Ben Tre (VNA) – The southern province of Ben Tre has set a target to have 36,000 ha of brackish shrimp farming by 2025 and gain about 1.2 billion USD from shrimp exports.
The targets are set in the province’s shrimp industry development plan for the 2021-2030 period with a vision to 2050 which was approved on December 23.
Of the total brackish shrimp farming area, 4,000 ha is for hi-tech shrimp farming, 8,500 ha for intensive/semi-intensive farming, more than 15,800 ha for extensive farming, nearly 2,650 ha for forestry-shrimp farming, over 5,000 ha for shrimp-rice farming, and 1,900 ha for intercropped giant freshwater shrimp farming.
The province expects shrimp production will reach 190,280 tonnes by 2025.

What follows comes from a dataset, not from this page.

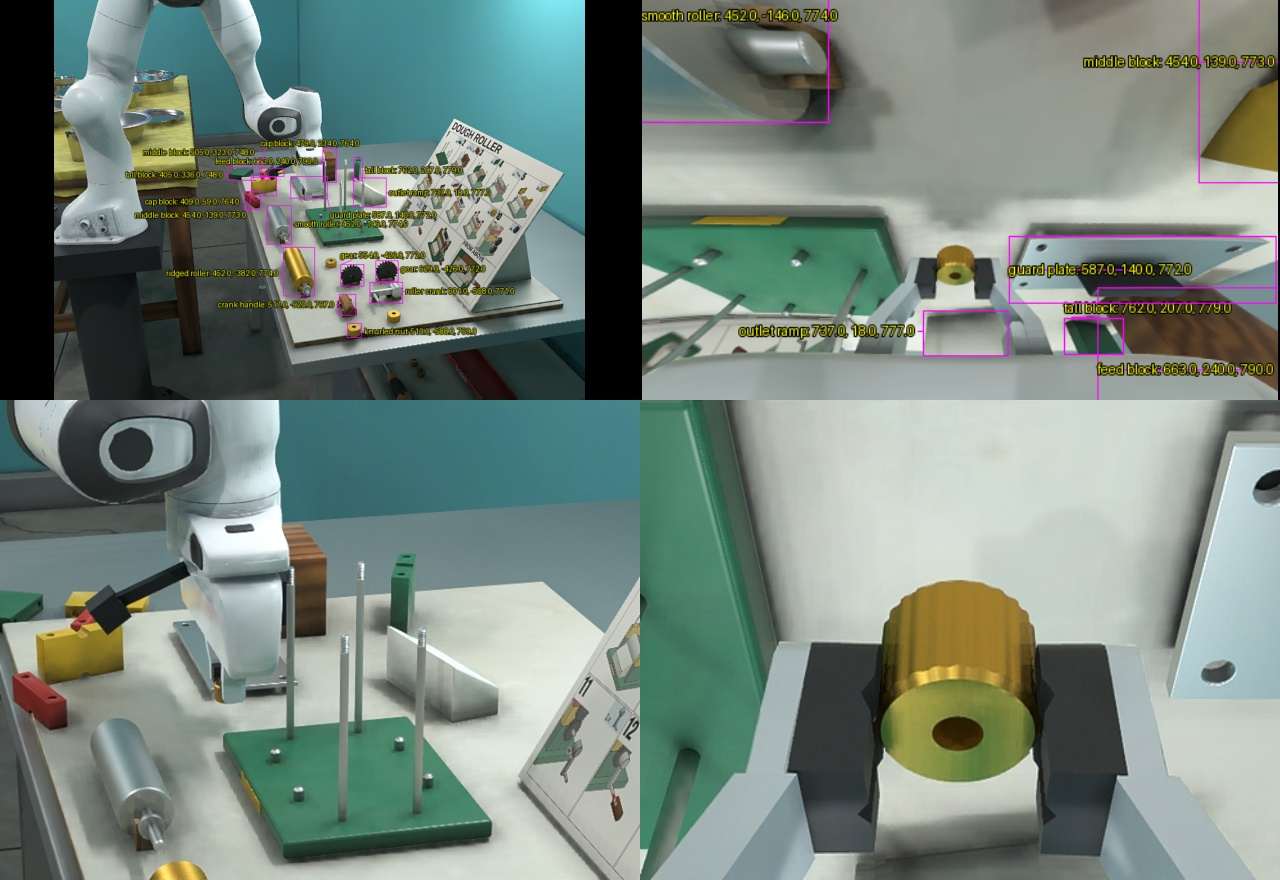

The province plans to expand the brackish shrimp farming area to 36,000 ha by 2030 and shrimp production of 251,980 tonnes. It expects shrimp export turnover will reach 1.8 billion USD.
Especially, with a vision to 2050, the province's shrimp industry is expected to develop sustainably, with high productivity, high quality, and a prestigious brand in the domestic and foreign markets.
To realise the plan, the province will focus on re-organising production, further developing forms of cooperation and production linkages.
The locality will also develop value chains from fries production, and commercial farming to the consumption market, in which purchasing, processing, and consumption enterprises play a key role in forming the chains.
The province will speed up projects on two shrimp processing factories in Thanh Phu district and call on investors to build large-scale shrimp processing plants in Phu Thuan industrial park.
Deputy Director of the Department of Agriculture and Rural Development Nguyen Van Buoi said that between 2016 and 2021, although the province's shrimp farming area is quite stable, increasing by only 0.2% per year from 35,000 ha in 2016 to 35,300 ha in 2021, the output increased by an average of 11.9 % yearly from 46,278 tonnes to 81,200 tonnes.
He said that the province's shrimp industry strongly shifted from extensive farming to intensive breeding, especially high-tech white-legged shrimp farming in an area of nearly 2,600 ha./.